A cabine do navio com o pequeno balcão |
Depois de
me instalar e trocar de roupa resolvi ir andar lá fora e vi a imensidão de
navios atracados sempre um ao lado do outro. Uma paisagem interessante, e uma
gente que parecia saída de algum filme de mil-e-uma-noites: homens de vestidos
compridos de todas as cores, carregando pacotes para os navios.
Infelizmente
durante o passeio apareceram alguns do “Where do you come from?” e eu tive de
mudar meus planos e rumo, mesmo porque já não estava agüentando o sol
inclemente. As recomendações de Joe e Ahmed ainda estava presentes em meus
ouvidos “Não converse com ninguém e não aceite ajuda de ninguém pois eles vão
querer dinheiro de você.”
Plantação de papiro no atracadouro dos navios |
Aliás que
essa parte do dinheiro é o pedaço mais doloroso dessa viagem: eu realmente não
sei mais o que é certo, o que é errado, qual o valor ou desvalor desse dinheiro
aqui. O cidadão do aeroporto veio me dizendo que o transporte custava 15 € e
que por volta das 11 horas ele apareceria no navio para cobrar. De fato um
transporte desses para nossos parâmetros alemães é bastante em conta. Aqui eu
não sei dizer. Na conversão deu 115 libras egípcias, o que me pareceu bastante
barato, mas se comparado com as 270 libras que paguei pelo transporte, viagem
sobre o Nilo, com direito a show e jantar no sábado à noite, eu tenho de achar
caro.
Quando eu
já estava na fila do check-in do avião em Cairo o mocinho que havia me levado
ao aeroporto apareceu e com cara de xuxu me diz que eu havia esquecido de
pagá-lo! Quase engasguei e lhe disse que ele que acertasse com Joe, já que eu
havia acertado tudo com ele. Se ele quisesse eu poderia lhe dar 10 libras de gorjeta.
Não quis e foi-se embora.
Com o
sujeito do transporte do aeroporto eu já acertei a viagem de volta, com o que
também esse pedaço já está garantido. Mas ele me disse que no navio eu teria um
guia reponsável pelas pessoas que compraram a viagem da mesma agência que eu.

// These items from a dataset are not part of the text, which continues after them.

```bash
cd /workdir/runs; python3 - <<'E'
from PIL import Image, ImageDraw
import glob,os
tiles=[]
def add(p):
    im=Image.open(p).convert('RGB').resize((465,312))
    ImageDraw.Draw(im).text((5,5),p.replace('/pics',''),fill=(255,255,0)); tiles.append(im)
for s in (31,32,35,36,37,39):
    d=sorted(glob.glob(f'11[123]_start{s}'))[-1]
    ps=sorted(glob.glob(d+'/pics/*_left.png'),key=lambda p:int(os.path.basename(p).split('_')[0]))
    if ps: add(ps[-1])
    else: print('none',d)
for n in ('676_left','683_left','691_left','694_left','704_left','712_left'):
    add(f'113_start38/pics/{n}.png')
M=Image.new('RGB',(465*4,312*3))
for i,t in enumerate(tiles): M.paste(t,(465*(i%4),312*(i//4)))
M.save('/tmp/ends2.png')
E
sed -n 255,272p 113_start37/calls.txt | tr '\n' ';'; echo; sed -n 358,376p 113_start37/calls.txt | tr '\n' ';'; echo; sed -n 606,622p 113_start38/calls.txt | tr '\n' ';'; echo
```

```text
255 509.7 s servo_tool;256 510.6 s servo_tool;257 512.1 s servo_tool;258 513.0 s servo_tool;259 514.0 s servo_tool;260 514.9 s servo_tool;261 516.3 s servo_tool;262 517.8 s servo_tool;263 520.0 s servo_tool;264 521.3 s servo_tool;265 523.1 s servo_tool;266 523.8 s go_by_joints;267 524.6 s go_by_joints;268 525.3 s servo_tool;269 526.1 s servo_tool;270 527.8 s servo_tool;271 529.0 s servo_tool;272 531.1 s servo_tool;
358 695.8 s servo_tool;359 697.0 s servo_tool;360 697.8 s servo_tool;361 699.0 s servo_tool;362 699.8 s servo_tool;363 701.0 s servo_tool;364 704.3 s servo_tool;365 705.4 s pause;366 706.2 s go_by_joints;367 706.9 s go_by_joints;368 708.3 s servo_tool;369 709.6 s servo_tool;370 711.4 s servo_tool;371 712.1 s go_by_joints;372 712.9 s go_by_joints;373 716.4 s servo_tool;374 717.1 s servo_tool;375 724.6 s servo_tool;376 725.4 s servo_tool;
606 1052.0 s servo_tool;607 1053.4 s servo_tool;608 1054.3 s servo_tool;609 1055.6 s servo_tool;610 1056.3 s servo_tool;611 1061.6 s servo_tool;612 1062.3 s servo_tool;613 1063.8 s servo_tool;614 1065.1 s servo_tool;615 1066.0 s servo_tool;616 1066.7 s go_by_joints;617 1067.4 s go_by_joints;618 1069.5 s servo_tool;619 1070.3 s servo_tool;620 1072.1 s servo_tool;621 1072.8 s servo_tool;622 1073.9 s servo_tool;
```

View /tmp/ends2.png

Ele iria se apresentar e vir falar comigo e eu não deveria aceitar ajuda e nem
falar com ninguém outro. Essa frase já conhecemos, né?!
Resolvi
subir no deck e tirar algumas fotos quando sou interpelada em alemão por um
sujeito sentado a uma das mesas, que estavam todas vazias. Apresentou-se como
sendo Mohammed, meu guia de viagem e que ele estava ali para atender a todos os
meus desejos e pedidos e me dar todos os esclarecimentos necessários e ... que
eu não falasse com ninguém e não aceitasse ajuda de ninguém que ele era
responsável por tudo.
Como uma
perfeita ladainha decorada ele começou a me recitar todo o programa que iríamos
fazer e qual seria o decorrer da viagem. Eu havia comprado um pacote
suplementar com direito a uma visita mais detalhada a Luxor, e em função desse
passeio o programa havia solicitado que se chegasse cedo o suficiente para o
check-in. No final das contas o tal programa diz Mohammed vai ser feito no
próximo domingo, quando então estivermos de volta e com essas e mais
aqueloutras eu não teria precisado levantar tão cedo para chegar em Luxor com um avião
madrugador.
Deixo de
entrar nos detalhes que Mohammed, o profeta, contou sobre o que tudo iria
acontecer no passeio, pois eu vou contar à medida em que as coisas forem acontecendo.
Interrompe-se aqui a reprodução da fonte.